Reading Blue Coat School - The Talbot

The Talbot

The School was originally accommodated in an old building situated at the corner of Silver Street and London Street known as 'The Talbot' in one of the oldest parts of Reading. The house, once an old inn, was in a dilapidated condition. Owing to litigation in connection with Aldworth's will, it was not until 1660, the year of Charles II's restoration, that the first boys entered the School to be taught. Despite many difficulties at the outset, the School flourished and even received generous subventions from local benefactors such as William Malthus and John West. Malthus also left a certain sum for an annual sermon to be preached to the boys, a tradition still maintained in Reading at the end of each summer term.

In 1666, Sir Thomas Rich of Holme Park, Sonning, gave the Corporation the sum of £1,000 to "maintain six poor boys in Aldworth's Hospital, three of whom to be chosen from the parish of Sonning". In 1947, the new School moved to its current home on Rich's estate. Indeed, the present Holme Park mansion is situated within a few hundred yards of Rich's own manor house, an old residence which in turn had been built near an ancient but ruined palace that had belonged to the Bishops of Salisbury long before the Norman Conquest in 1066.

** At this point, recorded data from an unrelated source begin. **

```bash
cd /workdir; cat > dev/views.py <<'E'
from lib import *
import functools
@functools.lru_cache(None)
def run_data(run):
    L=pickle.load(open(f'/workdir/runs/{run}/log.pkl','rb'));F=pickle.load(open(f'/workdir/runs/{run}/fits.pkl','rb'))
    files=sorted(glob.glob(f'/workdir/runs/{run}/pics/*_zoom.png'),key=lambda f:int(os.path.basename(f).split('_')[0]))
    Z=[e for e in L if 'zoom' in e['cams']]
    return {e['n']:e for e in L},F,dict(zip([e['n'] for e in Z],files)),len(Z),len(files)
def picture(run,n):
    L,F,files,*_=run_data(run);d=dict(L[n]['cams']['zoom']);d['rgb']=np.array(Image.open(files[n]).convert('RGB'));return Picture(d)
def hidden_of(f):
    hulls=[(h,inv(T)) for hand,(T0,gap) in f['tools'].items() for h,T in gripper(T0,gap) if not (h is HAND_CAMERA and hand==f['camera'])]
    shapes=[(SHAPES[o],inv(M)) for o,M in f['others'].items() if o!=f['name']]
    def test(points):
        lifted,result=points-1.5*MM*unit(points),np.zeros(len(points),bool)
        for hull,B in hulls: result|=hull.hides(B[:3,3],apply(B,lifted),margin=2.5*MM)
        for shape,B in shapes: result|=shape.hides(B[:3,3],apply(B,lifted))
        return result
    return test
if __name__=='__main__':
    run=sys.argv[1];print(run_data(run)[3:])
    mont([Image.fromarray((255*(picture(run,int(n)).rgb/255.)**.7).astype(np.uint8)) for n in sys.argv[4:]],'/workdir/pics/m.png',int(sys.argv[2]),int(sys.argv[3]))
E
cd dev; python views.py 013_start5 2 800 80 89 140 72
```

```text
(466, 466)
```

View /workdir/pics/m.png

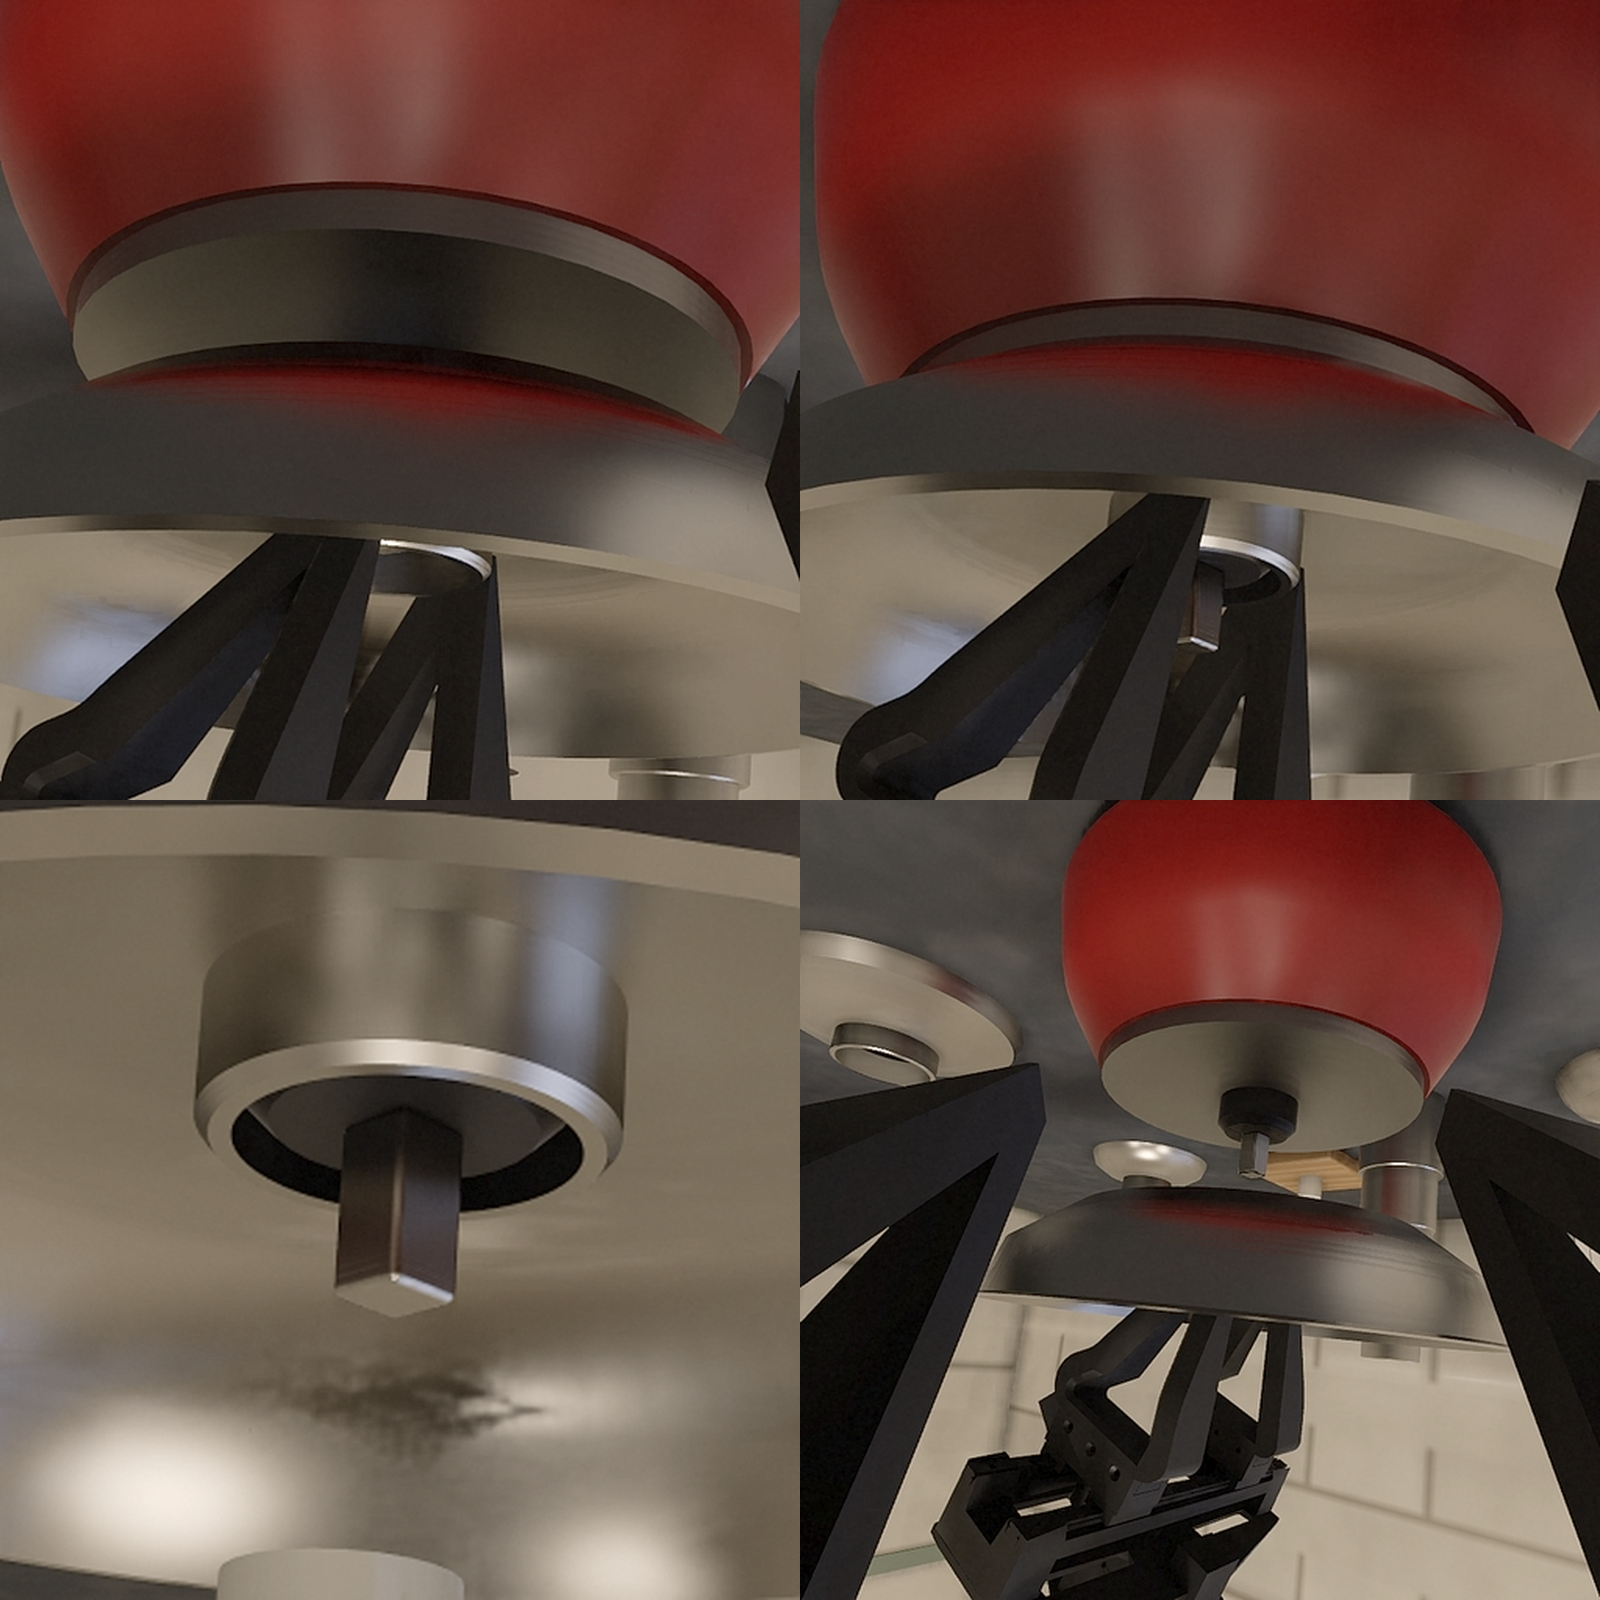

The 'Talbot' was not at all suited to the needs of a growing school, and soon the Corporation, as Trustees, decided to replace it with a more modern structure in 1723. That the School's reputation and circumstances stood at a low ebb is further confirmed by an order of the Trustees that "the Master of the Blue Coat School do not suffer the boys to play about the streets but that they be kept within the limits of the said School between and after School times, and that the Master go with the said children to the Parish Church of St Laurence every Sunday". This they unfailingly did, every Sunday until 1946. In these premises the School was to remain until 1852 when it removed to the more commodious Brunswick House on the Bath Road in Reading. For nearly 90 years, generations of Blue Coat boys were to be educated there in 'the three Rs', many proceeding to a variety of local apprenticeships, trades and professions.